As Hatchard explains, businesses must ensure they have the financial resources to support their “sustainability ambitions”. Businesses must be sensible about how they manage resources to ensure they do not short-change ESG initiatives due to poor planning. For example, Pip & Nut include a line in their budget that is dedicated to these projects, which represents a percentage of their turnover. Companies must understand that not all ESG policies are financially beneficial, says Hatchard.

How B Corp can improve operations for the better

Becoming B Corp can have a hugely positive impact on businesses, at both the operational and consumer level, which can contribute to market growth, increased revenue, and brand loyalty.

For example, by diversifying their supply chain and supporting smaller businesses, companies can gain access to better products at cheaper prices. Unfortunately, often poorer communities are saddled with western manufacturing waste, meaning being more mindful of upstream and downstream supply can significantly improve the lives of local people, with relatively little cost to the business.

Similarly, while diversifying the workforce may not seem like it would influence daily operations, Ben & Jerry’s says it makes their team “more dynamic” and better able to relate to their diverse customer base. The fact is, consumers want to see businesses making an effort to operate more ethically, and have started to reject those they deem too profit focused.

Ben & Jerry’s believes integrating the concerns of employees, partnered communities, and their environmental impact into operations has been “critical” to their success, says Graning. For instance, focusing on aspects that drive efficiencies, such as reducing greenhouse gases, has contributed to a reduction in their energy costs over time.

While B Corporation provides tools to track ESG targets, it is most effective when businesses embed targets into their overall goals, explains Hatchard. Pip & Nut like to define “specific metrics” for each ESG objective to ensure they can produce evidence and regularly report back to their board.

CFOs can maintain these goals by setting “headline KPIs”, running reports both internally and externally, as well as team incentive schemes. At Pip & Nut every team member has a sustainability target linked to their bonus target, as well as overall team objectives, which helps keep every level of the company accountable and engaged in their mission.

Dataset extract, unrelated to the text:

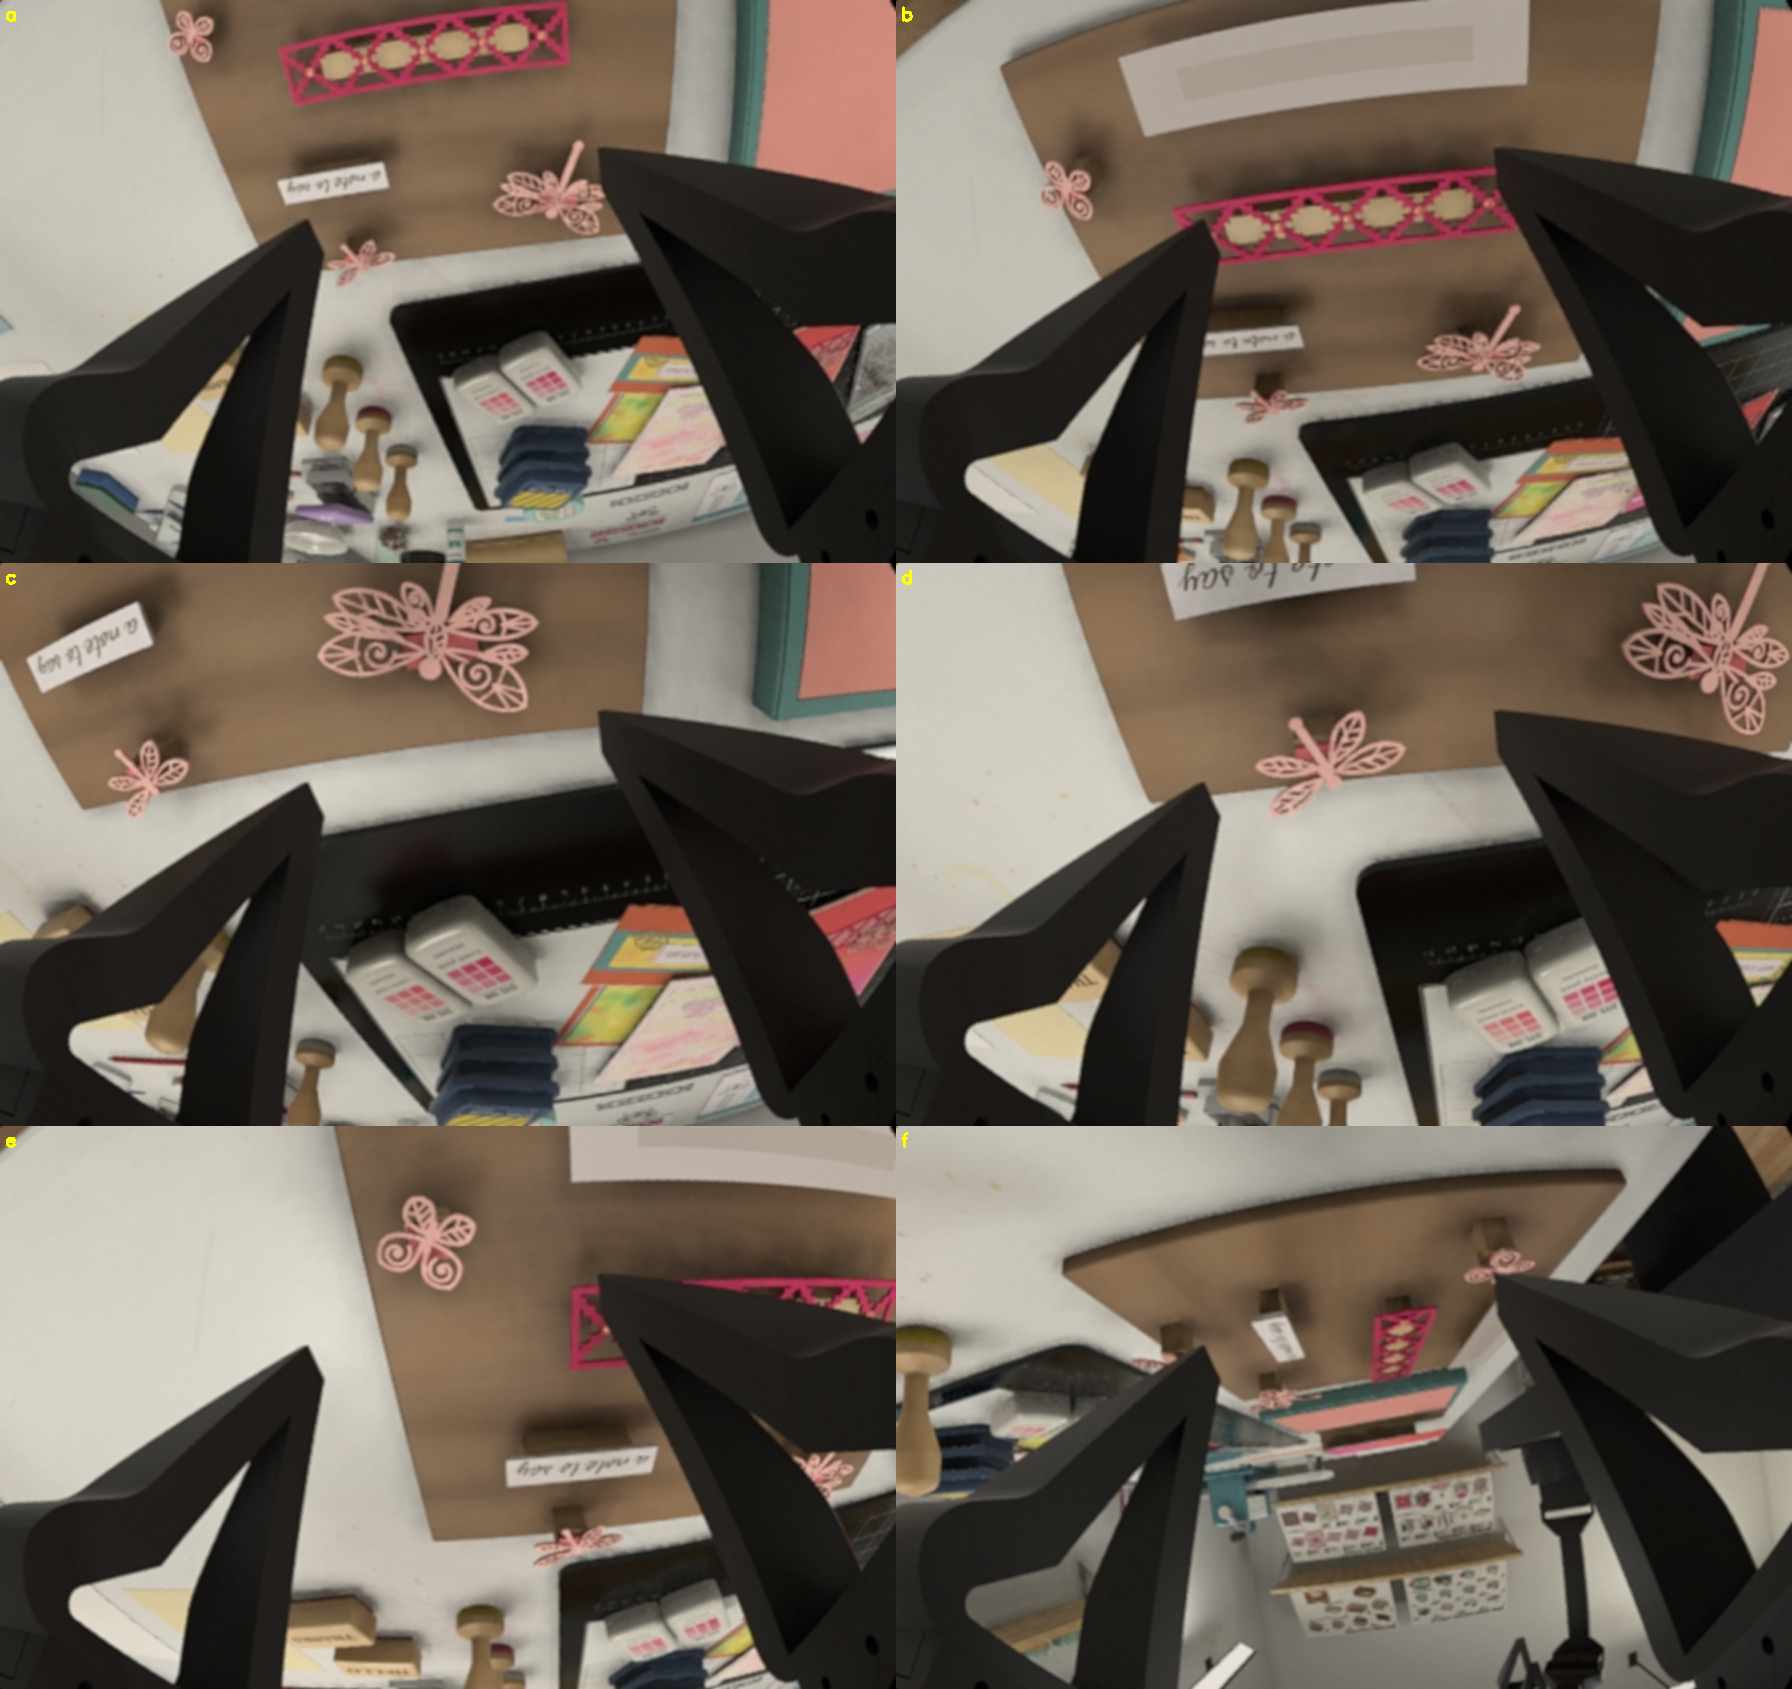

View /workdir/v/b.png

Maintaining and building on B Corp status

For CFOs to successfully manage B Corp status, they will need to expand their mindset outside of profit to encompass people and planet, says Hatchard. B Corp provides a “great framework” for businesses to identify opportunities for improvement and what investment needed to deliver that. ESG compliant is changing rapidly meaning CFOs need to keep themselves up-to-date.

To successfully manage the certification, CFOs should implement a funding approach that puts ESG at the centre of every decision, prioritises transparency, and compliance with legal and accounting requirements. Businesses shouldn’t “underestimate the time commitment”, says Hatchard, and must ensure they have a “cross-functional project team” and know how to manage expectations.

However, businesses that achieve certification make themselves more marketable to consumers, current and prospective employees, and value-aligned partners. While it is a “comprehensive and challenging process”, it is essential to the longevity of modern business, says Ghaffari.